LaBelleOtero · 31/05/2016 14:09

You said it yourself, you have no debts. Same here. Whereas my best mate who works in a similar field has £10,000 of credit card debt and lives it up. I'd rather not have debt hanging over my head.

JayDot500 · 31/05/2016 14:09

It's natural to wonder, YANBU.

My aunt recently made an appearance after many years after she married a high ranking prof and they bought a house far far away from London. She comes back and wonders how we all have travelled so much and she can't afford it. She hasn't left the country with her husband and kids, who she places on a very high pedestal. She used to visit ages ago and she would actually keep her kids away from us (cousins). Her siblings have 'menial' jobs and she was most surprised when my dad said he'd just been on a cruise, and previously had taken the kids to Disney in Florida. I watched genuine shock spread across her face. When she returned I'm sure she thought she'd find us London lot in the same deprivation she'd left. Her face when she asked how much my rent was and I corrected her as we own our house. And the fact I went to a really good university despite going to the local comp.

When you're around loads of people, as I am, you learn and share how to find the deals to negotiate the lifestyle you want if your wage packet doesn't stretch much without planning. I have a friend who always messages the latest deals (such as the Mango outlet sale I bought from yesterday, or the cheap deals to Barbados actually!). My husband earns a lot, but I still shop around for deals and we don't really live a flashy life because he'd rather invest his cash for our DS and any future children. There are people who live well beyond their means, and that always catches up with them.
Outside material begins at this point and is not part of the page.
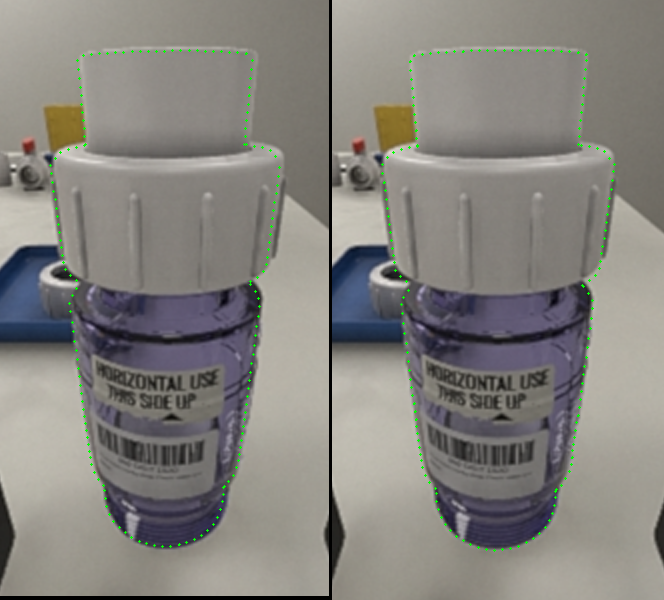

I try not to think about how people afford things, but sometimes I have questions, such as how X can afford y when kid needs a new z and X claims they are broke.

OP, work hard, progress, save, and I'm sure in time you'll travel far and wide. You don't need anyone making you feel crap for not spending what you work hard for!

OnceThereWasThisGirlWho · 31/05/2016 14:15

why does everyone feel the need to be so materialistic?

Because they are encouraged to be through various overt and covert means (advertising etc).

Our whole economic system is not based on simply sharing out work and resources, but on "growing" the economy through consumption (and making sure the money ultimately filters upwards into the hands of the few). Same reason that despite major advances in technology that mean many former jobs are now done by machines, we're not all enjoying increased leisure time but instead forced to invent unnecessary jobs and scrabble for them so everyone gets their proscribed 40hrs+ a week!

And some people are more resistant to the mind manipulation than others Wink

FrikkaDilla · 31/05/2016 14:16

However she managed to pay for it (and it's credit cards I'm guessing) I think it's tacky in the extreme. Barbados for a hen party...come on. I'm just surprised she didn't go to Dubai, I think that would be her cup of tea.

The age of entitlement for sure. Yuk.

Ifiwasabadger · 31/05/2016 14:18

Oh super, some Dubai bashing!

ThumbWitchesAbroad · 31/05/2016 14:19

Jeez, I wouldn't have been able to afford Barbados for a hen do even when I was working full time and pulling in a reasonable wage! (Not a big one, just a comfortable living one).

I think some people these days just buy so much on the never never (credit cards, mostly) without ever thinking about how they're going to pay it all off. I know people who think that the overdraft facility is "extra money" - no it bloody isn't, you're borrowing the bank's money!

But she pretty much gave you the answer - other people, and probably she herself, are using credit and going into debt to facilitate this situation - you are unusual in refusing to do that. And why would you? I know I wouldn't!

Clearly though, she has a chip on her shoulder about you/ this - so why worry now, just drop her and move on. No doubt she'll be one of those brides who expects the cash gifts to be enough to help pay off her wedding (and get her out of the debt she will no doubt be getting into to pay for it).